Bisnis.com, JAKARTA — Tubagus Hasanudin, politisi PDIP sekaligus anggota Komisi I DPR, mengatakan terdapat tujuh proyek baru di kompleks gedung parlemen yang sama sekali belum dibahas secara tuntas dengan seluruh anggota.
“Bahkan saya yang ditunjuk sebagai ketua pembahas itu di tingkat fraksi, belum pernah diajak bicara dengan fraksi lainnya, BURT, atau bahkan pimpinan DPR,” kata politisi dengan panggilan TB itu di kompleks gedung parlemen, Rabu (19/8/2015).
Menurutnya, seluruh keputusan DPR yang menyangkut penggunaan anggaran harus dipaparkan secara gamblang di depan selurung anggota saat sidang paripurna.
“Kan sampai saat ini belum ada paripurna tentang [tujuh proyek pembangunan gedung] itu.”
Untuk itu, Tubagus mengapresiasi sikap Presiden Joko Widodo yang enggan menandatangani prasasti tujuh proyek tersebut.
“Hal itu dilakukan karena Presiden menilai semua belum jelas,” tuturnya.

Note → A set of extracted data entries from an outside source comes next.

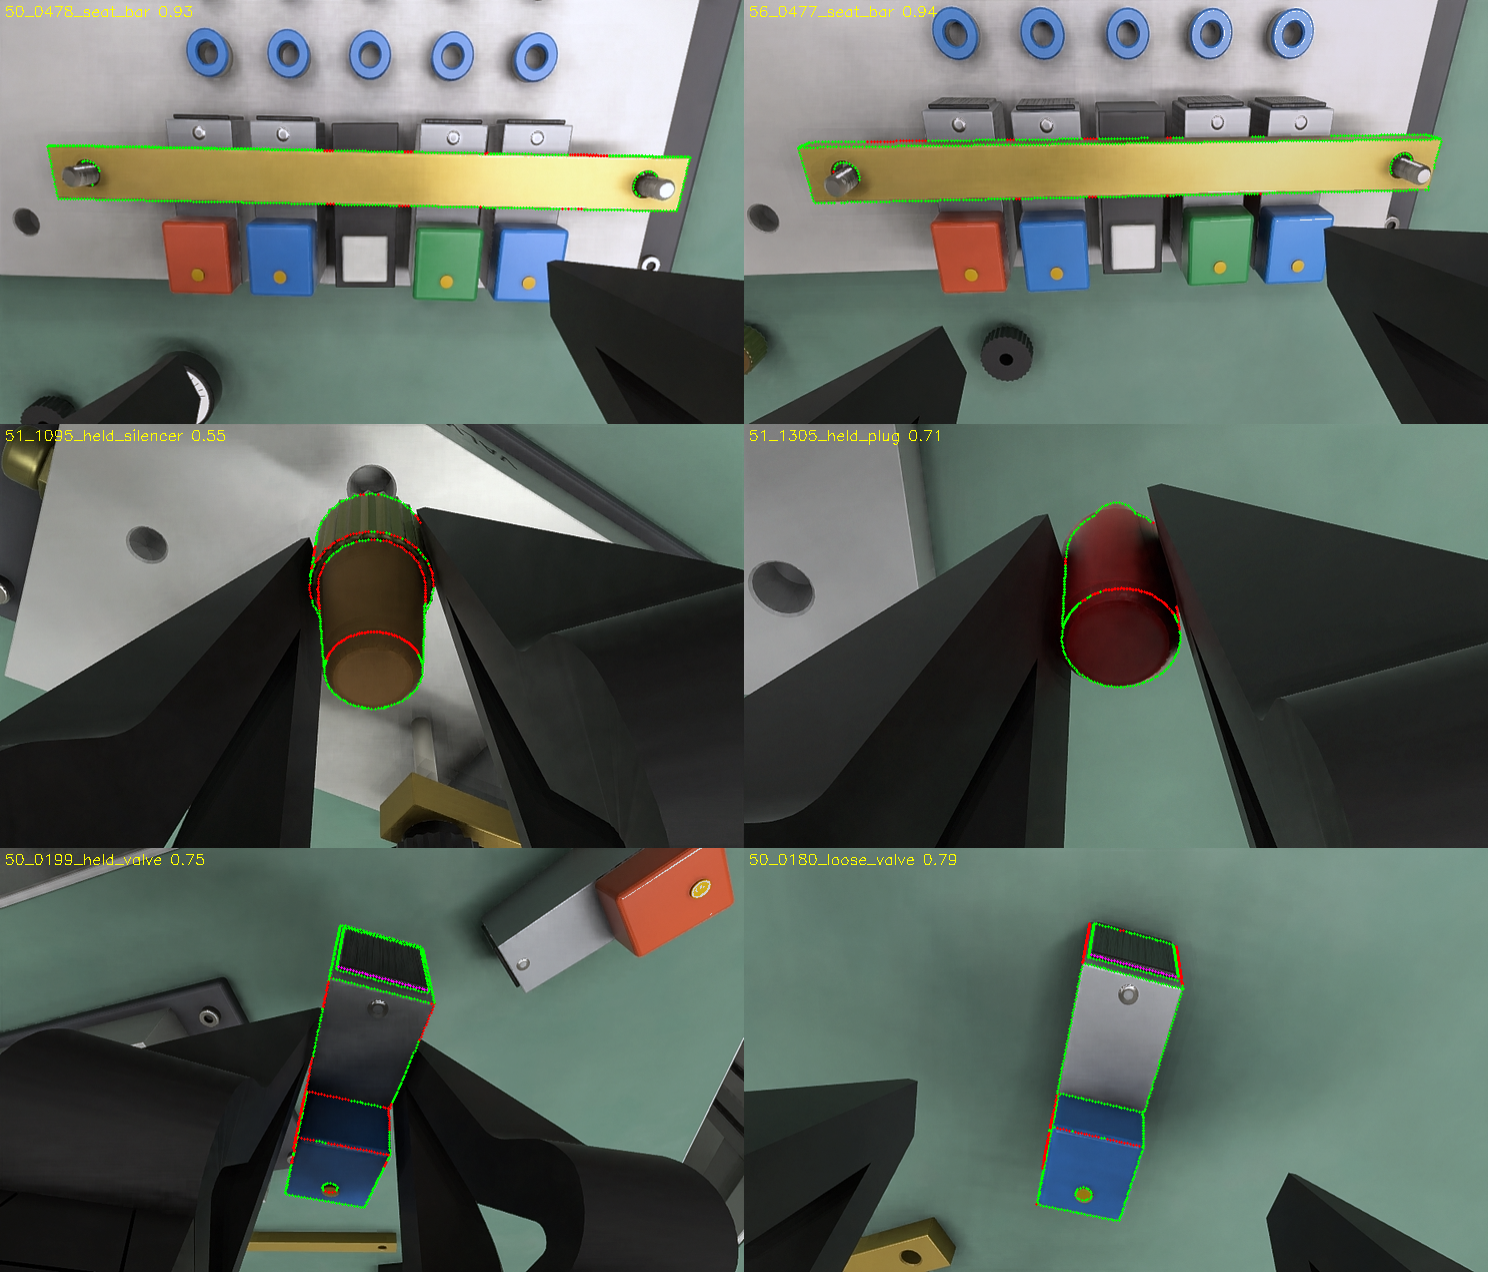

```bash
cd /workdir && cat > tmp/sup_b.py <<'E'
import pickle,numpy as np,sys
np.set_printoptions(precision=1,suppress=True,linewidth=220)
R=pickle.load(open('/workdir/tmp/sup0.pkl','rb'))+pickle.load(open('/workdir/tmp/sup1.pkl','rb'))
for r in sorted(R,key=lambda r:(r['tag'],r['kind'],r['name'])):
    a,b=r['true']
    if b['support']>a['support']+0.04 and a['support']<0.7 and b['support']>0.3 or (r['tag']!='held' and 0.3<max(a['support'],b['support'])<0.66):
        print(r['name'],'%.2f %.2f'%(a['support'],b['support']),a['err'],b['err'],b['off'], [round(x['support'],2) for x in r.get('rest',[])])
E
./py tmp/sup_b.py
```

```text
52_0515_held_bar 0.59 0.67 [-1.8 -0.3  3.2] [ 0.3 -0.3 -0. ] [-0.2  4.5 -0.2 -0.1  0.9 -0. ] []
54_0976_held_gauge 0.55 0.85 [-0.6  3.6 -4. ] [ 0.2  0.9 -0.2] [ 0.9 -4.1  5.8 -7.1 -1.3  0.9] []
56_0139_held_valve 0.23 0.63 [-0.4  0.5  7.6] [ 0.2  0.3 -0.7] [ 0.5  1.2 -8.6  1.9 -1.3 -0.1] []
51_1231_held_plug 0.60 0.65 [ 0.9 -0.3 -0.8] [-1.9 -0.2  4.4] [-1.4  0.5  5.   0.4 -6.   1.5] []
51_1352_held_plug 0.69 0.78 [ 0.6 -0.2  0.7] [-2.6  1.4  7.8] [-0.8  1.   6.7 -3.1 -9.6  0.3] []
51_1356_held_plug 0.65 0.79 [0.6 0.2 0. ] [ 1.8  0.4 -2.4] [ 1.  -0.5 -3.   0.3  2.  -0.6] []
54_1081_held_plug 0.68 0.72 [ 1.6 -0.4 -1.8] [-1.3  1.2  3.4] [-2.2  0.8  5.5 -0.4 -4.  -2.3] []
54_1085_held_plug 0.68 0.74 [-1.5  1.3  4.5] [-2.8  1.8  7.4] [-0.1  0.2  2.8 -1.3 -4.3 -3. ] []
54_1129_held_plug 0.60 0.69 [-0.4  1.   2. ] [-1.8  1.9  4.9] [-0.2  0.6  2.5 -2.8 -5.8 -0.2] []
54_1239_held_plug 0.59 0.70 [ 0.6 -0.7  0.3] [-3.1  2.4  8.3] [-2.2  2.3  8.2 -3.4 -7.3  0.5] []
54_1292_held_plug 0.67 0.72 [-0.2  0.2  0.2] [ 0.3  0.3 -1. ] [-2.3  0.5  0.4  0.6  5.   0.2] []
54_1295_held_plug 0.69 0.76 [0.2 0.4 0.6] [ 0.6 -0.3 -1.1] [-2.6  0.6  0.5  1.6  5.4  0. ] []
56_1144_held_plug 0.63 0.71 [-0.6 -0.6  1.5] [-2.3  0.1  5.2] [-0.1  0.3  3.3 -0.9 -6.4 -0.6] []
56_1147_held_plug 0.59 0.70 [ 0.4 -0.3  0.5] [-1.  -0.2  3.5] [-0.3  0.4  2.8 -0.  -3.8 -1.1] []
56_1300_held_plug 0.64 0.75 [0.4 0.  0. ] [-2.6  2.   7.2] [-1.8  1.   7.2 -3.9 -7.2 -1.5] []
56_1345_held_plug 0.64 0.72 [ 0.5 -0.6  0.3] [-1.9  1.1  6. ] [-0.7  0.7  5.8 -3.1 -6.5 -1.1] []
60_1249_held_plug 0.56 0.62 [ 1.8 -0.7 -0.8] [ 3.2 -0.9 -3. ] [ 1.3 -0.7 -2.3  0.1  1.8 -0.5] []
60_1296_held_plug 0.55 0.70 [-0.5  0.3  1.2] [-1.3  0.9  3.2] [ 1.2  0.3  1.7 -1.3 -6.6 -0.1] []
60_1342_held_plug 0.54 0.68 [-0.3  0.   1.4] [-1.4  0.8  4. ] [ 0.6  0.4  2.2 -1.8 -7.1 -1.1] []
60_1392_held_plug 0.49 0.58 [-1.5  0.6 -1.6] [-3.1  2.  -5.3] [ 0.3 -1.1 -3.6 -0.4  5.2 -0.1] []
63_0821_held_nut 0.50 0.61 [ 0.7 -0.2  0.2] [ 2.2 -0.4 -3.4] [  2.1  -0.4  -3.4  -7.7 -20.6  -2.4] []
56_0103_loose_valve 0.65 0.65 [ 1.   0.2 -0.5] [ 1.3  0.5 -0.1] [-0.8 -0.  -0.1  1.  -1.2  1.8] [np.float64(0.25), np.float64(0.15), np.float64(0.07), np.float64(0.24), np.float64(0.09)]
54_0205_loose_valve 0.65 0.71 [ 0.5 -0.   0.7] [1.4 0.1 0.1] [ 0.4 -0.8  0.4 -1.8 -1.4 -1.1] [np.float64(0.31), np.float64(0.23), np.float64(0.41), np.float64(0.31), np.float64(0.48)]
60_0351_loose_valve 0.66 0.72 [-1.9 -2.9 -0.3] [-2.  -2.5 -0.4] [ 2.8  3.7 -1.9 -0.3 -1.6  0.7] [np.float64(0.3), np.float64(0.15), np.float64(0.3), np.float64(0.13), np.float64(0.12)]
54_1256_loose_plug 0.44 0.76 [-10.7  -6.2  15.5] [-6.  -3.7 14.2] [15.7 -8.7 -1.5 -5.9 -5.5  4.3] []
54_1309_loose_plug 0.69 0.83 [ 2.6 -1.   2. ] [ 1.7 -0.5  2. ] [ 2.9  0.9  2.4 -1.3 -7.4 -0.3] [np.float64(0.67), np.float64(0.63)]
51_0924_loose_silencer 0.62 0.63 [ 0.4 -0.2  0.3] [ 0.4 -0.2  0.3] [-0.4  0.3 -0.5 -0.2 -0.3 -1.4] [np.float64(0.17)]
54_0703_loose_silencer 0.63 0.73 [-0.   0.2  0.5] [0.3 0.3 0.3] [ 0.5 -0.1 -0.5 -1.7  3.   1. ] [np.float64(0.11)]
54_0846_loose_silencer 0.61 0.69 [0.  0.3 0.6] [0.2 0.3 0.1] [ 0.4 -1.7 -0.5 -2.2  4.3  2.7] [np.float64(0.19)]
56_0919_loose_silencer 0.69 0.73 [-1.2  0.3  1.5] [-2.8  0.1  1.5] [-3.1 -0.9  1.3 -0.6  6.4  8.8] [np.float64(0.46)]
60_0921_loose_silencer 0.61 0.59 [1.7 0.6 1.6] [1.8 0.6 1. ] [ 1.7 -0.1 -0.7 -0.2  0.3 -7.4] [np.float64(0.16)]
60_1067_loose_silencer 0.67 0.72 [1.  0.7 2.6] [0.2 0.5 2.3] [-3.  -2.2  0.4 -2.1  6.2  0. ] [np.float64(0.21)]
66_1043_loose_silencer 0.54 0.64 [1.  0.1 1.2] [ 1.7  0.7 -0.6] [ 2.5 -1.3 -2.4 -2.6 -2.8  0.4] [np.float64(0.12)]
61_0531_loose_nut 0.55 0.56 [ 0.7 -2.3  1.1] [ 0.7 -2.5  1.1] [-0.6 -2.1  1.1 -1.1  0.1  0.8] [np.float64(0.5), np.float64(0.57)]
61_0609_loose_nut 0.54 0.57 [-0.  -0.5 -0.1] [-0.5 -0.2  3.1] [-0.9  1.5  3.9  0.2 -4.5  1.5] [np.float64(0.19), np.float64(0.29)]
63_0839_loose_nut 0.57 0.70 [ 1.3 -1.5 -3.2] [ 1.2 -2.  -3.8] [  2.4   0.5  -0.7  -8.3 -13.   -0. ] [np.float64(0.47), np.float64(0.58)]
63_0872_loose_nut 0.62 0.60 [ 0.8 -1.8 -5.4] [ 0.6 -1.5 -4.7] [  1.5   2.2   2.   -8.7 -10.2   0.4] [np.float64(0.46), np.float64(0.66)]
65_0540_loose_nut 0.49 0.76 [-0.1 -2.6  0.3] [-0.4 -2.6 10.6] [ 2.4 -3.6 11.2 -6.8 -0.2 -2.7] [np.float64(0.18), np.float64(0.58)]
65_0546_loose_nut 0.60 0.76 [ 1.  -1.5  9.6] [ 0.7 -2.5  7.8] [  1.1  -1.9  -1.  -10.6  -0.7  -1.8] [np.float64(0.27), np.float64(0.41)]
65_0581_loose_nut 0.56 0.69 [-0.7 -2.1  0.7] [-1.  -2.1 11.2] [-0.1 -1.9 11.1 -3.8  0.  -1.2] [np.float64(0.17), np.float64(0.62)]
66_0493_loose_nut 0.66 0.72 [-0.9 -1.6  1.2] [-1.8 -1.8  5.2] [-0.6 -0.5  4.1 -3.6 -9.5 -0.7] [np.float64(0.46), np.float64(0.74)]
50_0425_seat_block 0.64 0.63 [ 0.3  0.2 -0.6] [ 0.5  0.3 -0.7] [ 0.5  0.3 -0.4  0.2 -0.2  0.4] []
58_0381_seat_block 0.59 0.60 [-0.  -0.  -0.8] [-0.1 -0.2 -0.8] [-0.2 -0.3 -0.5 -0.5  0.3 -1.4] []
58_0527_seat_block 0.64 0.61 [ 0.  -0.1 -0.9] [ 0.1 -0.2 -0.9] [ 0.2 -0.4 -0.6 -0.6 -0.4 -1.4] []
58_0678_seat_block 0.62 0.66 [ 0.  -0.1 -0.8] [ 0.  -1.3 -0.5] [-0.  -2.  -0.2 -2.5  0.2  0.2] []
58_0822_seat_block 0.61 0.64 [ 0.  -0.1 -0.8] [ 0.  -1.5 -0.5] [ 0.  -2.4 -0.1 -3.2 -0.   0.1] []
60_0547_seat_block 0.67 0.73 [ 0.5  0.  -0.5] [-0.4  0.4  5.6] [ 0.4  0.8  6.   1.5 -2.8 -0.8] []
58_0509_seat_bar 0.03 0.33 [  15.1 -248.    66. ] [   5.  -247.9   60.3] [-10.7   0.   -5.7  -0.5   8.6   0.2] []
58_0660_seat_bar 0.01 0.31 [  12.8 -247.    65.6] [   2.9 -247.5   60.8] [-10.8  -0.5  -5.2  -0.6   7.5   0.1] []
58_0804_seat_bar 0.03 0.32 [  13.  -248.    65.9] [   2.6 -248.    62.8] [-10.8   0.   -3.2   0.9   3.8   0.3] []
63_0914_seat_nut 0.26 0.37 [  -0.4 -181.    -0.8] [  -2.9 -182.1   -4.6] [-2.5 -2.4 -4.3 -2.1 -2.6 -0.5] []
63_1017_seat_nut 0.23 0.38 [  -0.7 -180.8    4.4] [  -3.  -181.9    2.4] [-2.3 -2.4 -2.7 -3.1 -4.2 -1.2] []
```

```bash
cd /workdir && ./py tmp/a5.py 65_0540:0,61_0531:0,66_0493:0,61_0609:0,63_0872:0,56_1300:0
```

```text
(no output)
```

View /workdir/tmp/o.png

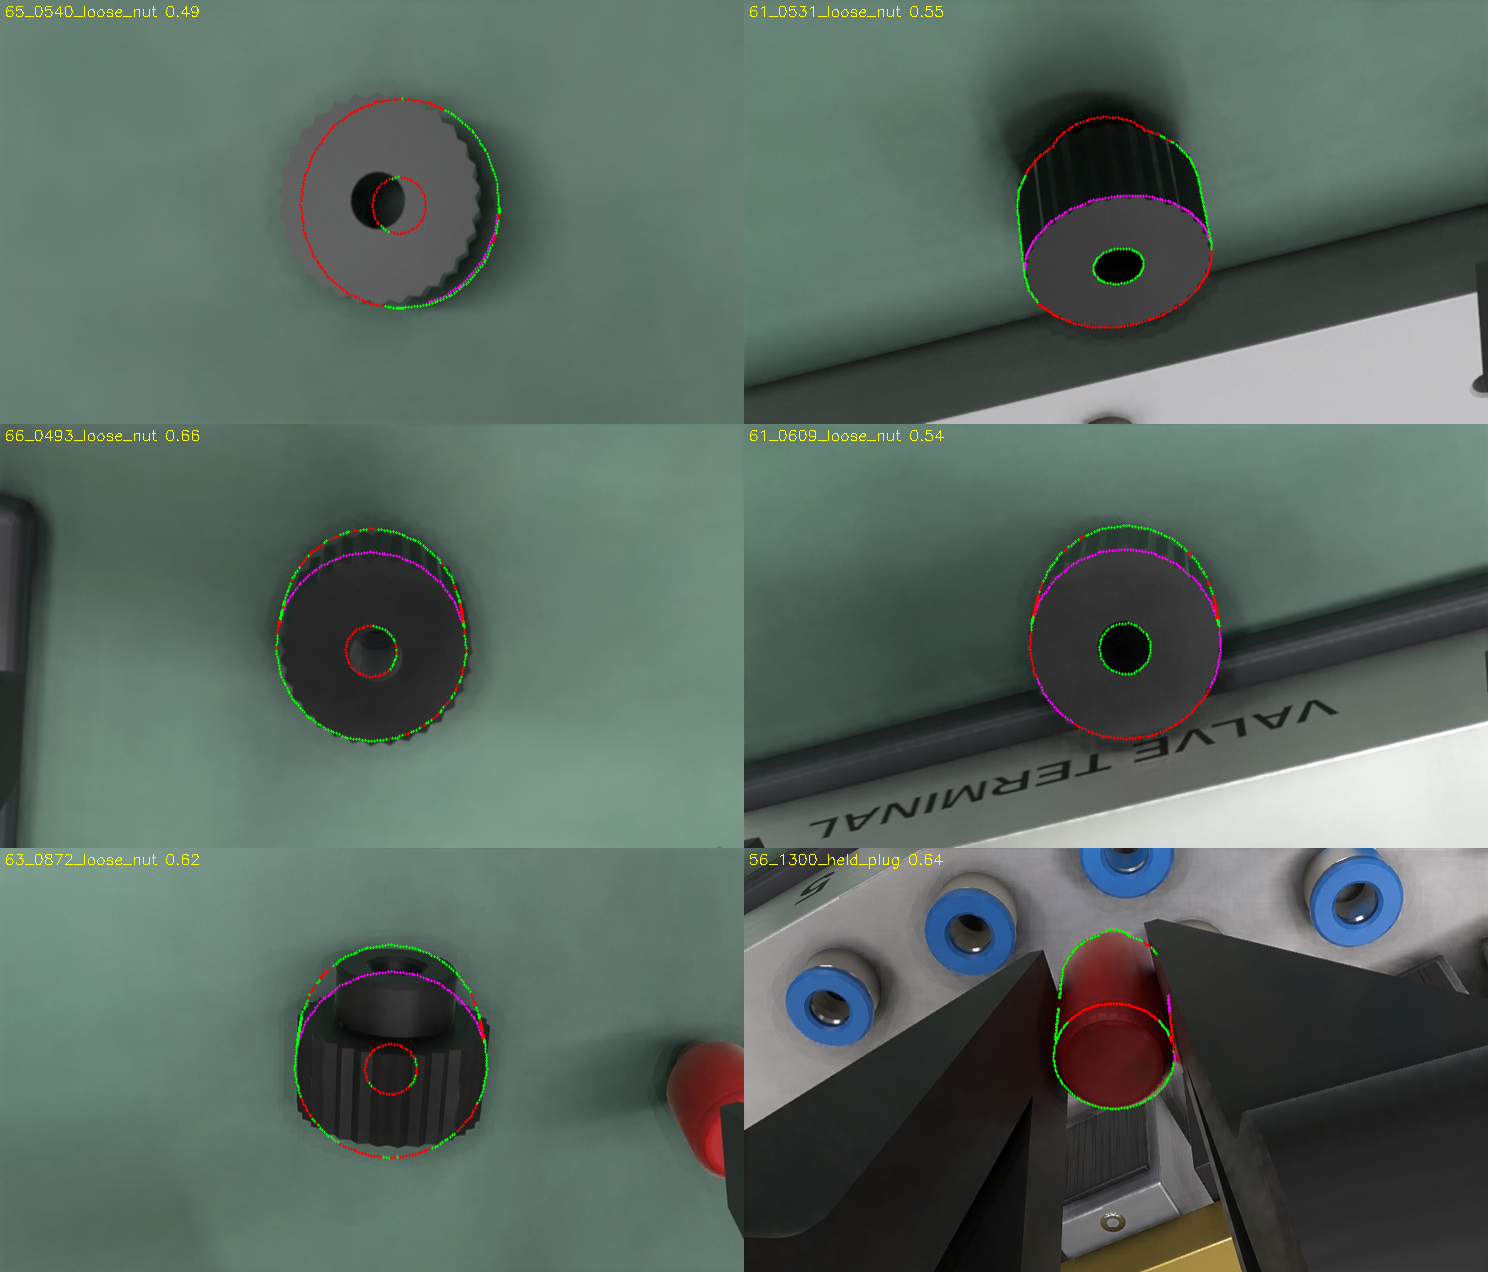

Soal kelayakan, Ketua Fraksi PKB Helmy Faisal menilai gedung Parlemen ini sudah tidak layak untuk ditempati.
“Namun apa keputusannya, silakan dikaji mendalam. Jika dana terbatas, DPR harus memilih dengan skala prioritas. Jangan sampai mengganggu anggaran untuk rakyat,” katanya.
Menurutnya, pembangunan tersebut harus dikaji sesuai dengan fungsi dari pembangunan gedung.
“Intinya, kualitas anggota DPR harus dibangun, sarana prasarana juga harus dibangun.”
Terkait pembangunan proyek tersebut, DPR juga telah menyayembarakan desain tujuh gedung di kompleks gedung parlemen yang baru dengan hadiah total sebesar Rp500 juta.
“Sayembara desain arsitektur itu digelar atas kerjasama antara Sekretariat Jenderal DPR dan Ikatan Arsitektur Indonesia (IAI) Jakarta,” kata Ahmad Djuned, Ketua Tim Pembangunan Gedung DPR.
Menurut Djuned, besaran hadiah tersebut tidak lebih dari 10% total pagu yang sudah dianggarkan dalam APBN perubahan 2015 dengan total Rp6,18 miliar.
“Dengan diadakannya sayembara, maka itu bisa diartikan sebagai bentuk efisensi anggaran,” ujarnya.
Kedati demikian, Forum Indonesia Untuk Transparansi Anggaran (Fitra) meminta kepada DPR untuk membatalkan sayembara itu.
“Anggaran pembangunan belum ada, tapi kenapa sudah disayembarakan?” tanya Yenny Sucipto, Sekjen Fitra.
Selain itu, dasar hukum sayembara tersebut juga janggal.
“Seharusnya yang digunakan adalah Peraturan PU No. 45/2007 tentang Prosedur Pembangunan Gedung Negara. Namun yang digunakan adalah UU No. 11/2010 tentang cagar budaya,” gugatnya.